I found it difficult to put this book down, I read until my eyes refused to stay open a second longer and in between work while I waited for the kettle to boil or a screen to load on my laptop. Akata Witch is action packed, fast paced, and filled with vividly effective descriptions of a world that merges real images of Nigeria with the fantasy world that the author creates.The author touches on a number of issues along the journey, some in greater detail than others–juju/obeah/black magic (whatever it is called in your neck of the woods); the complexities of the father-daughter relationship; politics especially as it relates to greed and oil in Nigeria; race issues in the US and Nigeria; feminism…many issues that touch the lives of young people today.
The characters are memorable. Although the central protagonist is twelve, other key characters were older and the content should appeal to teens as old as fourteen or fifteen. There is a burgeoning romance and a murder or two.

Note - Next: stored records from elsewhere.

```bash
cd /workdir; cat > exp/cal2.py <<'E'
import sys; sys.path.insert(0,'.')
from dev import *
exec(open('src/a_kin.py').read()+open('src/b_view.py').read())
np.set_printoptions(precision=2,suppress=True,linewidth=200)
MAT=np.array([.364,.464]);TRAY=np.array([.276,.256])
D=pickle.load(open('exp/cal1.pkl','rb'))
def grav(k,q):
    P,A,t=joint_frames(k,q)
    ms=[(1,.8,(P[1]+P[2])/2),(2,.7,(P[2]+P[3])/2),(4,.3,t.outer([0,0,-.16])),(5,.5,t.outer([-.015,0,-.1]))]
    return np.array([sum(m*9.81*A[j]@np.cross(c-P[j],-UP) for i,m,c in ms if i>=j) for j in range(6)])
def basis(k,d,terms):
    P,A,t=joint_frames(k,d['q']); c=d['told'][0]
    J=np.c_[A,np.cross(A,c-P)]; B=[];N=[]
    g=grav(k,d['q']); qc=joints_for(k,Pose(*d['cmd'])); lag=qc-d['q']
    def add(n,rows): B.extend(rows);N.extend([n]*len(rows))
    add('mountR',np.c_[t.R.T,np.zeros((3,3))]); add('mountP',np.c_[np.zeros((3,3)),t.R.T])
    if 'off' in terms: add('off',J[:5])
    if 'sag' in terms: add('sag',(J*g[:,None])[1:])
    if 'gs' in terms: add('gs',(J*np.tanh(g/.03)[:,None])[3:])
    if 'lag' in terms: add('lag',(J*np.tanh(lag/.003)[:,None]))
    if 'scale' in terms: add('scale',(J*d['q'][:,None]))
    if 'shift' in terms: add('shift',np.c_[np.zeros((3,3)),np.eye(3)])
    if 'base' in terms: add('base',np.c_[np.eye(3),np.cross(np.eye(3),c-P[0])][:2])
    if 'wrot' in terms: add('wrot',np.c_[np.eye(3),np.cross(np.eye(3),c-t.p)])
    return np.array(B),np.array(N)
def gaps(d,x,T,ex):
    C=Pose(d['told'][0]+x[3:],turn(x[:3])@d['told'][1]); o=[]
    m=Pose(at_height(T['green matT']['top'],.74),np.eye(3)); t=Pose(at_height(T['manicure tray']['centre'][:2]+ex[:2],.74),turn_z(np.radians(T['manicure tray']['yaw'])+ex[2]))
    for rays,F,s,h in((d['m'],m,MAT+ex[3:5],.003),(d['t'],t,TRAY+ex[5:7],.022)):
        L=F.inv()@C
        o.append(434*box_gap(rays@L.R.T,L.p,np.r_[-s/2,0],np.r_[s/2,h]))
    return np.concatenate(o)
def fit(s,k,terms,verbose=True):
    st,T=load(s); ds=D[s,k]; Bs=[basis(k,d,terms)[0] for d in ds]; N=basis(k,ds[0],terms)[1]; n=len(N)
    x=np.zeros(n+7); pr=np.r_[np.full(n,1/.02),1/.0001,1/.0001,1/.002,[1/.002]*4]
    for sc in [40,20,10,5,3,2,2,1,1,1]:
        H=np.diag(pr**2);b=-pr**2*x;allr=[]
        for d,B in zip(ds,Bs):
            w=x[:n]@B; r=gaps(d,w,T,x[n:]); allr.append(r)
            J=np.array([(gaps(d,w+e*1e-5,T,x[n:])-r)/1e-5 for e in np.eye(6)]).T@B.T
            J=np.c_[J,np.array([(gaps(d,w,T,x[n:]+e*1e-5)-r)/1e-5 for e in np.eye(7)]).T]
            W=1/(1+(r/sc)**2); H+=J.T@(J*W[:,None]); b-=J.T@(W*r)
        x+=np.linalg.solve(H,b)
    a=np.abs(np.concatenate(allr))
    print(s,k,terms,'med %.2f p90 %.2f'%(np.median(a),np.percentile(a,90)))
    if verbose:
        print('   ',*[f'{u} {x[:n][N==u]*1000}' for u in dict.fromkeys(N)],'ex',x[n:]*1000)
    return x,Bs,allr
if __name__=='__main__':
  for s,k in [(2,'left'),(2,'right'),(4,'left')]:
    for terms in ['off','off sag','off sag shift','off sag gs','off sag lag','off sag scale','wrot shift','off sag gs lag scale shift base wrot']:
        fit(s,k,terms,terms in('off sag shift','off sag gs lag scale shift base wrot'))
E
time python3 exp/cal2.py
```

Sunny spends a lot of the book quite frustrated with the reluctance of those around her to provide information about the world in which she finds herself and I must admit that I shared her pain. When I got to the end of the book I was dissatisfied with the lack of explanations for events that took place. Perhaps that is the nature of the juju. The premise that supported the climax of the book–that four woefully unprepared teens should be mankind’s best hope against the world–seemed a bit weak, but it is a fantasy after all.
I recommend Akata Witch. Perhaps there is a sequel in the works…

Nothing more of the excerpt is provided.